Hugo Salinas


Les émeutes qui ont éclaté peu après le dixième anniversaire de la fuite du dictateur Ben Ali rappellent malgré les espoirs portés par la Révolution de Jasmin que la Tunisie est aujourd’hui dans une impasse économique et sociale. La situation est d’autant plus sensible que la crise sanitaire et le premier confinement du printemps 2020 ont aggravé la pauvreté et fragilisé un équilibre social déjà précaire. Si la gestion de la seconde vague du Covid-19 ne s’accompagne pas d’un ensemble de réformes économiques en faveur de l’emploi et contre la pauvreté, la troisième vague sera sociale en Tunisie.

Le 17 décembre 2010, dans la localité de Sidi Bouzid, chef-lieu d’une région agricole, pauvre et au taux de chômage élevé du centre de la Tunisie, Mohammed Bouazizi, jeune vendeur ambulant à qui les autorités avaient saisi sa marchandise, s’immole par le feu devant le siège du gouvernorat. Dans la région, le drame indigne, et Sidi Bouzid devient le centre d’un soulèvement populaire.
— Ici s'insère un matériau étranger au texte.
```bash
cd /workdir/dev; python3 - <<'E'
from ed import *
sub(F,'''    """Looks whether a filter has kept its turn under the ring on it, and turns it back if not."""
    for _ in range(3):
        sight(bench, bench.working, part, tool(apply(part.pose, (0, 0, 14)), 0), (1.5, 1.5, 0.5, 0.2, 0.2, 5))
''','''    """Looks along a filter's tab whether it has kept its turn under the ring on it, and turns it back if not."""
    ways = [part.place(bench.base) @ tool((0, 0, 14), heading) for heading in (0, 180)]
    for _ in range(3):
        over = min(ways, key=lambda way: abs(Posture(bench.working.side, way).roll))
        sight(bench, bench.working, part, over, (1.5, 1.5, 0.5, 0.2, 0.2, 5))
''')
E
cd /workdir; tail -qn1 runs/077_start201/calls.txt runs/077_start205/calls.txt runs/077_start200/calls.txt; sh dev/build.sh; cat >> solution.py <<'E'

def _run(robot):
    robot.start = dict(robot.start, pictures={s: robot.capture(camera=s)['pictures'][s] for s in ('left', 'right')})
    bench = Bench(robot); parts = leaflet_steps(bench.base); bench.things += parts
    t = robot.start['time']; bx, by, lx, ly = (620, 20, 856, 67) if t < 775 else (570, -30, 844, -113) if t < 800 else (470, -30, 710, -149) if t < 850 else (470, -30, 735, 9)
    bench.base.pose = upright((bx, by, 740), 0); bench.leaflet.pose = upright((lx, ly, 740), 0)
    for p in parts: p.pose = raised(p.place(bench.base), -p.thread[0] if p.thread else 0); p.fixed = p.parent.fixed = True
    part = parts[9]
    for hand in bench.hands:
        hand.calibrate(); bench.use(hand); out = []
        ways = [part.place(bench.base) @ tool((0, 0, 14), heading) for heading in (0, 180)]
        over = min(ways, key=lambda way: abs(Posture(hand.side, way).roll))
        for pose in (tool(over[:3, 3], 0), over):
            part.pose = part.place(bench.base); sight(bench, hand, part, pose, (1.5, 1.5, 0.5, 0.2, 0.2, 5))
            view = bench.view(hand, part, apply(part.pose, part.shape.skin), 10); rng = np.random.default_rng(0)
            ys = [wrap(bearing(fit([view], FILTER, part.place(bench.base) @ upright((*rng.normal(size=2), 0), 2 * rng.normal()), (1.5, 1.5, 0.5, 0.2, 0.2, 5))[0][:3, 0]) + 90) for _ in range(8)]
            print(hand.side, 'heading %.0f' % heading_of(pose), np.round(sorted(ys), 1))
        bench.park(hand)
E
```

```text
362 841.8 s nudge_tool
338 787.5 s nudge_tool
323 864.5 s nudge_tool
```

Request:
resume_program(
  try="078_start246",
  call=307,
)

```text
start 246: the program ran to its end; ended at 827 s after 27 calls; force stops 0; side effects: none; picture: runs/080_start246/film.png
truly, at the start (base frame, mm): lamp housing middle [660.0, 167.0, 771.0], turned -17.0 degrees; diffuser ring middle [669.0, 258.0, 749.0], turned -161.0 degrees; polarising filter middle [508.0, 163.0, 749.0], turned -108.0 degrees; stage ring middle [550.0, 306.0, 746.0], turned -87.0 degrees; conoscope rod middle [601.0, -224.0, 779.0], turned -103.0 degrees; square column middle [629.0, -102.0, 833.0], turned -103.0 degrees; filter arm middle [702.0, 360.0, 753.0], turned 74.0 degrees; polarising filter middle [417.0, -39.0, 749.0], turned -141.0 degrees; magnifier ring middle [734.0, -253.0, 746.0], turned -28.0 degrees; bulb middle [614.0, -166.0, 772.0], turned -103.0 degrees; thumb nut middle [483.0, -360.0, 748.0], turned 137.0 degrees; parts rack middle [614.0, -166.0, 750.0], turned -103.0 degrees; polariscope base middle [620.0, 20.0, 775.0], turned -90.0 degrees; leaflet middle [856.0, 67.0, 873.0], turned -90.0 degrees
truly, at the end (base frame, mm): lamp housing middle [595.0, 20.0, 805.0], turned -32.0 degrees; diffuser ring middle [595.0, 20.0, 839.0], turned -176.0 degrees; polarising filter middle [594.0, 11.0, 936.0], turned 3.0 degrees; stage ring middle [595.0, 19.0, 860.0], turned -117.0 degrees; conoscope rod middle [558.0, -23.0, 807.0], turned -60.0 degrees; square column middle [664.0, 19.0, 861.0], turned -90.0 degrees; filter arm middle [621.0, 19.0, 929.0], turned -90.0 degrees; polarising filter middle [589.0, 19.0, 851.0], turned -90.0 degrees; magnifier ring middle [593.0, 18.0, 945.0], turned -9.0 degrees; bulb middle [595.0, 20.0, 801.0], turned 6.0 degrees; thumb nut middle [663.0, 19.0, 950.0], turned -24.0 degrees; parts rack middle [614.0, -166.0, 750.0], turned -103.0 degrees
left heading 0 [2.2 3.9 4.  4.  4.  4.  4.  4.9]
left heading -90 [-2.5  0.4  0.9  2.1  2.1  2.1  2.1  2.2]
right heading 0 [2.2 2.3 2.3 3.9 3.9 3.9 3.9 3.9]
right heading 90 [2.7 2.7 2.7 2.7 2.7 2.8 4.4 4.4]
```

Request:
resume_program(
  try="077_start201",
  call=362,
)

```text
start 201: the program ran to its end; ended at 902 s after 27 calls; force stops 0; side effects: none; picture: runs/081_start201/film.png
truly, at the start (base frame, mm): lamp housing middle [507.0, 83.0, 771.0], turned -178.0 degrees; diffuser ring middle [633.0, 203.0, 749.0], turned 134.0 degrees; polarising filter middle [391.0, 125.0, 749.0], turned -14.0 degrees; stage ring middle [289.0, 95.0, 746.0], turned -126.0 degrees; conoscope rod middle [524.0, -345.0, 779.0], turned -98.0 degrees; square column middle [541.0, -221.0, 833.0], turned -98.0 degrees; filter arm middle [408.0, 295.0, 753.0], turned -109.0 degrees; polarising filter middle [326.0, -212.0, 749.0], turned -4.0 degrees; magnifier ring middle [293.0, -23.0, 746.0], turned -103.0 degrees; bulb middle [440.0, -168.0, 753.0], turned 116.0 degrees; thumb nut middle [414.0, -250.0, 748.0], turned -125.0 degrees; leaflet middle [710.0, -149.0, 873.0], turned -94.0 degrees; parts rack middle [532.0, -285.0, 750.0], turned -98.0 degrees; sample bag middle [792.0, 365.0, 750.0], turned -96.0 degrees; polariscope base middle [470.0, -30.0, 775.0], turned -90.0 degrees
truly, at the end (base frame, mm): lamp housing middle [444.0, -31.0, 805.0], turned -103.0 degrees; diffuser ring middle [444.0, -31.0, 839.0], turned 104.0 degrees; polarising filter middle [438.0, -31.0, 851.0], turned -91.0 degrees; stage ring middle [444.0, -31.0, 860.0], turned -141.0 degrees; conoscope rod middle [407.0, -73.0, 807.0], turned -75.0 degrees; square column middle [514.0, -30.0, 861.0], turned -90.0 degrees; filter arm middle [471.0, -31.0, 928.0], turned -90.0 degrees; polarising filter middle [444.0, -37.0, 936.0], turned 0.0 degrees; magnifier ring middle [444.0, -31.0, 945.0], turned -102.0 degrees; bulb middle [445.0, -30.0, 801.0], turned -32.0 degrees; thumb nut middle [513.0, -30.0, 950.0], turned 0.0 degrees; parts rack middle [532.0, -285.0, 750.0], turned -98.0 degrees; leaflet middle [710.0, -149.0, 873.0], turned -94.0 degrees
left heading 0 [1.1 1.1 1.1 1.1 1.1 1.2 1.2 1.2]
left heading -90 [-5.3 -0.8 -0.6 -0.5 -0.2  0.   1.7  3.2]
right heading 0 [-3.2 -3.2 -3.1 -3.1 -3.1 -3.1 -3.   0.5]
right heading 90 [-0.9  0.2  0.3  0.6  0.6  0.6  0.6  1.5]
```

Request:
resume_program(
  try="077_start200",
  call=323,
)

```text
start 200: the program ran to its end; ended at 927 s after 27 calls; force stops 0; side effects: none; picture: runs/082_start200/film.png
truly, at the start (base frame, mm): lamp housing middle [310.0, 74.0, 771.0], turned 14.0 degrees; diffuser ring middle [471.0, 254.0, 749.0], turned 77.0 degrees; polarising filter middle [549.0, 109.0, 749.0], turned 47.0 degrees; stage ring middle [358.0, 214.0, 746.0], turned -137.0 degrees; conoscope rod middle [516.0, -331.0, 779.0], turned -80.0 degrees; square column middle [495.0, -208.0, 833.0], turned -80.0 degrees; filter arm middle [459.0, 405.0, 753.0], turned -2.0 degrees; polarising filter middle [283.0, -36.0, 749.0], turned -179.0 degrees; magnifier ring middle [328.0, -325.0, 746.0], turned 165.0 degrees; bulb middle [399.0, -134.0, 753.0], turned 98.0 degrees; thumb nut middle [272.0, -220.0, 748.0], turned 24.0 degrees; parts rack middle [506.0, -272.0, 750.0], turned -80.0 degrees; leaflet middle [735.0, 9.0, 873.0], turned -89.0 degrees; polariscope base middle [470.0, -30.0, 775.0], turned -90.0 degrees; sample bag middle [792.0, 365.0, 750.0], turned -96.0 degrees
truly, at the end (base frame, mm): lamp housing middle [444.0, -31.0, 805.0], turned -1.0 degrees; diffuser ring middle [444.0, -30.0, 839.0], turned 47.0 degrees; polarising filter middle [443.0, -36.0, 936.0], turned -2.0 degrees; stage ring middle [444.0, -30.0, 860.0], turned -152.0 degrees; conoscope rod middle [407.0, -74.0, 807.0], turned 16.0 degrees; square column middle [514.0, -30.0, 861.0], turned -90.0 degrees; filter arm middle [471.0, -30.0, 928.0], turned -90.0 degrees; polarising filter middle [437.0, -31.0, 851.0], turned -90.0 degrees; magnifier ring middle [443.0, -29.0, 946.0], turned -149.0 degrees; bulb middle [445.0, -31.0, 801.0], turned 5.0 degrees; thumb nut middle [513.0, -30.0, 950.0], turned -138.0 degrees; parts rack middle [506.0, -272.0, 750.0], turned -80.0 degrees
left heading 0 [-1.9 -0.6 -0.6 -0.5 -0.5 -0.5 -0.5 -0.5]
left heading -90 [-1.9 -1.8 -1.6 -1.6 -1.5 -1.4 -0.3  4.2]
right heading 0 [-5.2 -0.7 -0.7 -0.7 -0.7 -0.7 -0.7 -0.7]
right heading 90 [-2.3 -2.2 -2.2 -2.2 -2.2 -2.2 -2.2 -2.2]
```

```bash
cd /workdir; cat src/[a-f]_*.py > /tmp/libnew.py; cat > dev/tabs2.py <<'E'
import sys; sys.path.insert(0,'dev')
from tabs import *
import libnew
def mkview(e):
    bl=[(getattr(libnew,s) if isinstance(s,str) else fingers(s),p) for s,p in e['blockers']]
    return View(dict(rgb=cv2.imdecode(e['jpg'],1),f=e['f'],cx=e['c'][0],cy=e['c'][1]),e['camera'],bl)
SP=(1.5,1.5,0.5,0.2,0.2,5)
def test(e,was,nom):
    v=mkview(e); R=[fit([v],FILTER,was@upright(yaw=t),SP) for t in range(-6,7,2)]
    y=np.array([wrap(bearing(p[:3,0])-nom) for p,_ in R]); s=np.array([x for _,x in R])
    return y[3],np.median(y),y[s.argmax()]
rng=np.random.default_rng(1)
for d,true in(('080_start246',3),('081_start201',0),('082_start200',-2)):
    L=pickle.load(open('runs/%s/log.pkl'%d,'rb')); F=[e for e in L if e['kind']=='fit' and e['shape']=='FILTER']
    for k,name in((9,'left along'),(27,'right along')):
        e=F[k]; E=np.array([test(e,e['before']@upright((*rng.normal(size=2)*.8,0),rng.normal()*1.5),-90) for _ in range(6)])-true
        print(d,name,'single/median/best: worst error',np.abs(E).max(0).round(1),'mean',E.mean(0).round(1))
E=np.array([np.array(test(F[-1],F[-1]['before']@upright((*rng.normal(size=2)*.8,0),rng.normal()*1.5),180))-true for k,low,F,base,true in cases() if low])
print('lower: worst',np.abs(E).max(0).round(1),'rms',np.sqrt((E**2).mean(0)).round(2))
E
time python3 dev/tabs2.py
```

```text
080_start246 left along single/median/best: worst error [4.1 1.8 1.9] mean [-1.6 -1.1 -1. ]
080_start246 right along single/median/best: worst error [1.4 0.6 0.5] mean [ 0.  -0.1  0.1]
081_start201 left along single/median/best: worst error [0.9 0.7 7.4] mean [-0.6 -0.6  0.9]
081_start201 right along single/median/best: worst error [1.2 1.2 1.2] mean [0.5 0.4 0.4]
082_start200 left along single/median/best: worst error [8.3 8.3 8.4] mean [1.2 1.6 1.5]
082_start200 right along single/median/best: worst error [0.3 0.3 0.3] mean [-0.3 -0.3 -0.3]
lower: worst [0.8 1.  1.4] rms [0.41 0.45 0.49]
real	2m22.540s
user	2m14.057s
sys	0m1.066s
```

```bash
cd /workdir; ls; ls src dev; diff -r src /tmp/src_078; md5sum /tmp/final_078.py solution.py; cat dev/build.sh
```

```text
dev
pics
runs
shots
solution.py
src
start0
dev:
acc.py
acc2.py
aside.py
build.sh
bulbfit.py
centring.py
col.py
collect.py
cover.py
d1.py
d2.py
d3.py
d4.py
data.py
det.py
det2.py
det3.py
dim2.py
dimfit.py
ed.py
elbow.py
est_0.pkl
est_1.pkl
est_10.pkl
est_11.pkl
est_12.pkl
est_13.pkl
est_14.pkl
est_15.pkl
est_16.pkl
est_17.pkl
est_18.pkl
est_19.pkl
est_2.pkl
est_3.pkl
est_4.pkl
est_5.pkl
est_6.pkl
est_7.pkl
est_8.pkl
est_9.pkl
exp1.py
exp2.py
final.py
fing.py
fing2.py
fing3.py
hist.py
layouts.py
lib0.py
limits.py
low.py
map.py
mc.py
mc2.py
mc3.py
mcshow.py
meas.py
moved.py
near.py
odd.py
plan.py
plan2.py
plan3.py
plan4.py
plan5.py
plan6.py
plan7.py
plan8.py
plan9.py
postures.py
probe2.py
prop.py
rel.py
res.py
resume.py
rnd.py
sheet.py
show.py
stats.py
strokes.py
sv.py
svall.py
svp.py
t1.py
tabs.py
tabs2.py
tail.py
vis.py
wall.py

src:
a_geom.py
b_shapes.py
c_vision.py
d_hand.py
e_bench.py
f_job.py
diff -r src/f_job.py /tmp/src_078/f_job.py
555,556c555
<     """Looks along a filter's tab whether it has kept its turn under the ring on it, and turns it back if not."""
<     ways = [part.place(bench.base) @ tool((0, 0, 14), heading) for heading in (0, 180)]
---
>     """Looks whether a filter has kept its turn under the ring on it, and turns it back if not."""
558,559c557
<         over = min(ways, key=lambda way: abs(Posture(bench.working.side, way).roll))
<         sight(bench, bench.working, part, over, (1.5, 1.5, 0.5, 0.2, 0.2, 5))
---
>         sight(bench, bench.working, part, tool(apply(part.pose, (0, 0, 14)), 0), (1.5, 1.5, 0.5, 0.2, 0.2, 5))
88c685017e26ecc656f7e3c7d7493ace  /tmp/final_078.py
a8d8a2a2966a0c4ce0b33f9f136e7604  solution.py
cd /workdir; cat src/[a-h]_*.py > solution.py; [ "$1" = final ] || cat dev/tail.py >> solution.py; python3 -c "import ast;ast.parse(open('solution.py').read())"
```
Surfant sur la colère d’une Tunisie à bout de souffle, Kaïs Saïed a incarné l’espoir populiste dans un contexte politique instable. Élu à l’automne 2019 à la plus haute fonction de l’État, ses promesses se heurtent à la réalité de la double crise économique et sanitaire. La rhétorique souverainiste du nouveau président peine à se concrétiser alors que le paysage politique, perméable aux événements géopolitiques étrangers, retrouve ses antagonismes d’antan.